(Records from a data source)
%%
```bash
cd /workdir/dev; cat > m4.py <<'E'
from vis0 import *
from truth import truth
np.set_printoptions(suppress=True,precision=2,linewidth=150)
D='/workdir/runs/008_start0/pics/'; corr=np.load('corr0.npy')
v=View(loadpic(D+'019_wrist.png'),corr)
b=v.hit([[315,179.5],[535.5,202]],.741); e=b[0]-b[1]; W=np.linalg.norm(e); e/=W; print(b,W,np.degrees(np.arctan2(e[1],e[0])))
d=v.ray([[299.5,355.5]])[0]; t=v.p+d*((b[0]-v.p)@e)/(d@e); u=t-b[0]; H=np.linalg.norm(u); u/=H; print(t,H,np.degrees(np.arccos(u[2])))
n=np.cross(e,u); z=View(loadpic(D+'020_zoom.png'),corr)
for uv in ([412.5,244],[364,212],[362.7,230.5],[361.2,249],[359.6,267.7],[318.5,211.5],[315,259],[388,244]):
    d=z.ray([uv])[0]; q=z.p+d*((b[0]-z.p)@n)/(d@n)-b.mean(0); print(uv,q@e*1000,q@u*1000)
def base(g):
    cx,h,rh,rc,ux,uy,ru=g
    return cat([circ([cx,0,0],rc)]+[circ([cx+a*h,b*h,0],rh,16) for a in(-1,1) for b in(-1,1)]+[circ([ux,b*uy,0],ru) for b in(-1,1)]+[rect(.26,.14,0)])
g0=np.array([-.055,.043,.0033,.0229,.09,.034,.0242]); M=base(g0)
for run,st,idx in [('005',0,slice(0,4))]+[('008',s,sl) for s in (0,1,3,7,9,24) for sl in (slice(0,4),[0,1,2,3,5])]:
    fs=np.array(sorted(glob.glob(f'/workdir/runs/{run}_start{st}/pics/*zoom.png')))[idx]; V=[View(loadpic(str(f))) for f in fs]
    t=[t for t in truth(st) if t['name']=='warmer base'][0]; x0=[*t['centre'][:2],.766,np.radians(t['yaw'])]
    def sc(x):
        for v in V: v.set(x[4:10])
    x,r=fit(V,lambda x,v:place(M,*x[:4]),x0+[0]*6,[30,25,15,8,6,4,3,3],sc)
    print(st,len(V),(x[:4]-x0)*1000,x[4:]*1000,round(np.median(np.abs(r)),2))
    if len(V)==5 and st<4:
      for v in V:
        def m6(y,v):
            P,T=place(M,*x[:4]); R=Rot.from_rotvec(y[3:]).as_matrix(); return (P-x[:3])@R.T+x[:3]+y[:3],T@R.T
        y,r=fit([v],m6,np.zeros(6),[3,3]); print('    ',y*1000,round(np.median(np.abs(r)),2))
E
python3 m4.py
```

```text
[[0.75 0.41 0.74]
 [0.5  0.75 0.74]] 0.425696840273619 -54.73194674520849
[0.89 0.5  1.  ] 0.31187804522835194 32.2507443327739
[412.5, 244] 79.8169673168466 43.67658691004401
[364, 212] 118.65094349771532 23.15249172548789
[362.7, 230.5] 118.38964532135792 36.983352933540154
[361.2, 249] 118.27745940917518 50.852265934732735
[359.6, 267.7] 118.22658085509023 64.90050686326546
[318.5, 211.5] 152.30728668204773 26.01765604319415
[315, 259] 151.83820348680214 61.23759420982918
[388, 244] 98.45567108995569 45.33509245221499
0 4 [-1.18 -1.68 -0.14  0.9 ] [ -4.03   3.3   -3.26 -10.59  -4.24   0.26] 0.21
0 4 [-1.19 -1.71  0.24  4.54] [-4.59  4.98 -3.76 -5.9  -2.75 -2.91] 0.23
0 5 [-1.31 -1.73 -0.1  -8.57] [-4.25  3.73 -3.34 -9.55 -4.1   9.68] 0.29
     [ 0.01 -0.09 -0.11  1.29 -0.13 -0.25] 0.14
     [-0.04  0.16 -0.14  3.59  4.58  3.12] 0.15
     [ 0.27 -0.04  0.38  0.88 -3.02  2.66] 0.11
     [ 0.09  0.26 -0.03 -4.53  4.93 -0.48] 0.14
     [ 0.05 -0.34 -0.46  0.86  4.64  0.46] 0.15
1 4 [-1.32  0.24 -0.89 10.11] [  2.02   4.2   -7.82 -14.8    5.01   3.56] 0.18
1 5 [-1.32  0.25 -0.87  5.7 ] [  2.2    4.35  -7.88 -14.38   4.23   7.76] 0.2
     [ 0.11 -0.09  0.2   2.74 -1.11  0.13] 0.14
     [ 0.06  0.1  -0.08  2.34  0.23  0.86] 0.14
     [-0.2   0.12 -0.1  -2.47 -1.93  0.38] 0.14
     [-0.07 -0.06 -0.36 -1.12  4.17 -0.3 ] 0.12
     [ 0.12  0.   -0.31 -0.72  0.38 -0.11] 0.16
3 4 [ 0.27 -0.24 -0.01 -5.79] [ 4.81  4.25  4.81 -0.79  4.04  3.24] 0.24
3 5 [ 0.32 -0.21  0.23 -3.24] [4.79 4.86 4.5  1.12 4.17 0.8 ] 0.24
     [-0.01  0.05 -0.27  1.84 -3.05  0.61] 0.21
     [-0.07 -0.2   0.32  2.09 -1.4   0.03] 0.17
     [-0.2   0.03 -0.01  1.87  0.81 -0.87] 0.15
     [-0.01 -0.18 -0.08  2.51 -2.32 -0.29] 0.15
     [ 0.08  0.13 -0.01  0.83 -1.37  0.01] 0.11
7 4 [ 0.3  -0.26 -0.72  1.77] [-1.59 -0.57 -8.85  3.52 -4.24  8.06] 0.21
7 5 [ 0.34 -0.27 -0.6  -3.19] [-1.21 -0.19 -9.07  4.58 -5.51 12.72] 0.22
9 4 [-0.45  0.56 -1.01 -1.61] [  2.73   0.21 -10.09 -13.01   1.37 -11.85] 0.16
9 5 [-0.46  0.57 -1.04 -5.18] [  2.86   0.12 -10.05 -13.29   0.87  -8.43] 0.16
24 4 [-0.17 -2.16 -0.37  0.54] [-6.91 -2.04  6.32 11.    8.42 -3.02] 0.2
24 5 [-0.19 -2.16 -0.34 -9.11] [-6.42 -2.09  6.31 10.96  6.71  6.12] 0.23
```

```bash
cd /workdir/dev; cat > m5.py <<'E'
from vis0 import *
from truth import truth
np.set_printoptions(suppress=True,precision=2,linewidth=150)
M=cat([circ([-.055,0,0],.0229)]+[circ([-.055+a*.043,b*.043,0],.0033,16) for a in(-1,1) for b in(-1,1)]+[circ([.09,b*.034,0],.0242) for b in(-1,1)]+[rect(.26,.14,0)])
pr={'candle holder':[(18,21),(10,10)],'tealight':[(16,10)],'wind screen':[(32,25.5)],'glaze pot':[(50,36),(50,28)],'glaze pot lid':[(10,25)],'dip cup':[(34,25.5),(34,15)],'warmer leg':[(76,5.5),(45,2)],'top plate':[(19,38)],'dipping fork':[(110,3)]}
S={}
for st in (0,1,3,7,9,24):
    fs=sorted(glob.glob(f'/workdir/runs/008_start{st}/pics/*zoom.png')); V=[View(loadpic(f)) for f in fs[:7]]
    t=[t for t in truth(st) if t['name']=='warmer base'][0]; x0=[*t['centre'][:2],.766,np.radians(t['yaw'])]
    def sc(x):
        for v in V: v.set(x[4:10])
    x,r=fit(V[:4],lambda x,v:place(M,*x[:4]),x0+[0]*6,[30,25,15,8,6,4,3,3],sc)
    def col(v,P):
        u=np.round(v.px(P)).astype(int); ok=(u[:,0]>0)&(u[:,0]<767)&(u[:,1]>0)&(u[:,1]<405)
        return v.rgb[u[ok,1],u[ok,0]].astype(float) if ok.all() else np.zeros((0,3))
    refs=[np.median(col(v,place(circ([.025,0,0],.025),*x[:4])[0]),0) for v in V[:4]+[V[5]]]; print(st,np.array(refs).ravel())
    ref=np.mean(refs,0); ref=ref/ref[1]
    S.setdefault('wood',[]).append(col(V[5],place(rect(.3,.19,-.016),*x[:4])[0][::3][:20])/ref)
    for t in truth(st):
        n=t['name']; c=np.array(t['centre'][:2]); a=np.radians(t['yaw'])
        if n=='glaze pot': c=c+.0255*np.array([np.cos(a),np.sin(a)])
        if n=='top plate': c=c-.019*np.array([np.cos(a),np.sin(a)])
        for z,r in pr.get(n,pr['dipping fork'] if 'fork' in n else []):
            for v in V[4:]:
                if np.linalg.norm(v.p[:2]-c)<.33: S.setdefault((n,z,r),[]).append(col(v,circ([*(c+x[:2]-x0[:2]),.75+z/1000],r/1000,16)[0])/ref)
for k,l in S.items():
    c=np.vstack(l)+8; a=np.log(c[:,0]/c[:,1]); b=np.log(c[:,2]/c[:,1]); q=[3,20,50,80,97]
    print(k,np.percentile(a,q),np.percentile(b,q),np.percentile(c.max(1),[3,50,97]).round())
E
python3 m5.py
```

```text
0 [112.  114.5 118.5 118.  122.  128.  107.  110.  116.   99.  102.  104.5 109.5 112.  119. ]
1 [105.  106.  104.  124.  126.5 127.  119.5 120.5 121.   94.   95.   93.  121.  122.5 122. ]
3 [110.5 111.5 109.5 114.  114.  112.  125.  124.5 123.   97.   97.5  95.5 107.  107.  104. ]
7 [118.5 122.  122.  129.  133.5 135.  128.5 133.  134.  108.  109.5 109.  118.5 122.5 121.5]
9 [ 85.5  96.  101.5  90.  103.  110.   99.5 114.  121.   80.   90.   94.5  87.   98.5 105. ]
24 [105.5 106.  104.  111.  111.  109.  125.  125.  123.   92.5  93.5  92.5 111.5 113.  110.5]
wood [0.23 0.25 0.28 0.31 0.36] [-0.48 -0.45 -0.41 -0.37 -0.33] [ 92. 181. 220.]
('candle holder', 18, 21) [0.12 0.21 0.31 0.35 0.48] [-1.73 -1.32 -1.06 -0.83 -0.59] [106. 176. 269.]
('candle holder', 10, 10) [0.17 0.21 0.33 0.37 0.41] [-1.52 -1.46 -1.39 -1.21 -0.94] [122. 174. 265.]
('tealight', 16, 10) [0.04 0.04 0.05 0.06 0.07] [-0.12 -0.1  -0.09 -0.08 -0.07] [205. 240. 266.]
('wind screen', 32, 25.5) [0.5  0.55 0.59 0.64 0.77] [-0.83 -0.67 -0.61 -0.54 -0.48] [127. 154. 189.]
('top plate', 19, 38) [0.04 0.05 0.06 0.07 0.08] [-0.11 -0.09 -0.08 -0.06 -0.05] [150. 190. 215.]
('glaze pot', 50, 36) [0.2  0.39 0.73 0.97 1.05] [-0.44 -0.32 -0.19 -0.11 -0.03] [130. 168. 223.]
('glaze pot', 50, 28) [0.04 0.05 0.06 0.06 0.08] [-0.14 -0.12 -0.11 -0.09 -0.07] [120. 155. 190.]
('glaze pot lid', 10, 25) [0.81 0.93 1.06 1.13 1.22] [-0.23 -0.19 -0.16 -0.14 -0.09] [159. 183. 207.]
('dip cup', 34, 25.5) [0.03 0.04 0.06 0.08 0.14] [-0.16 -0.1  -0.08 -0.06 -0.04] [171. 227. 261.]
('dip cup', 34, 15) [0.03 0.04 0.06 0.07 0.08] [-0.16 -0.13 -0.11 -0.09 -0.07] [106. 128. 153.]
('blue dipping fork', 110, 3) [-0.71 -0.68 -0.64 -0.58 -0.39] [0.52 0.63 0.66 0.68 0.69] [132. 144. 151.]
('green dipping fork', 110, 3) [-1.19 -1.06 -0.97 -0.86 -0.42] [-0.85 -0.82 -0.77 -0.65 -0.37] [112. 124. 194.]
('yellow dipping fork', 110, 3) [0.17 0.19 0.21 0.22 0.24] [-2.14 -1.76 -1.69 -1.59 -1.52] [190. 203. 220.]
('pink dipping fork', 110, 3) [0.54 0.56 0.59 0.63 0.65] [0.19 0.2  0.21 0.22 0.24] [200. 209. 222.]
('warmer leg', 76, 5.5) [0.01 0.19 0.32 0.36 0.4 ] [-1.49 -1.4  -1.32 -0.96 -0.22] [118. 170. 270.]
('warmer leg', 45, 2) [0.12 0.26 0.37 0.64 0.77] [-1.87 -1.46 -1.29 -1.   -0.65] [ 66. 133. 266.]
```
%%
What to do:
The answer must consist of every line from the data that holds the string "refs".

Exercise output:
    refs=[np.median(col(v,place(circ([.025,0,0],.025),*x[:4])[0]),0) for v in V[:4]+[V[5]]]; print(st,np.array(refs).ravel())
    ref=np.mean(refs,0); ref=ref/ref[1]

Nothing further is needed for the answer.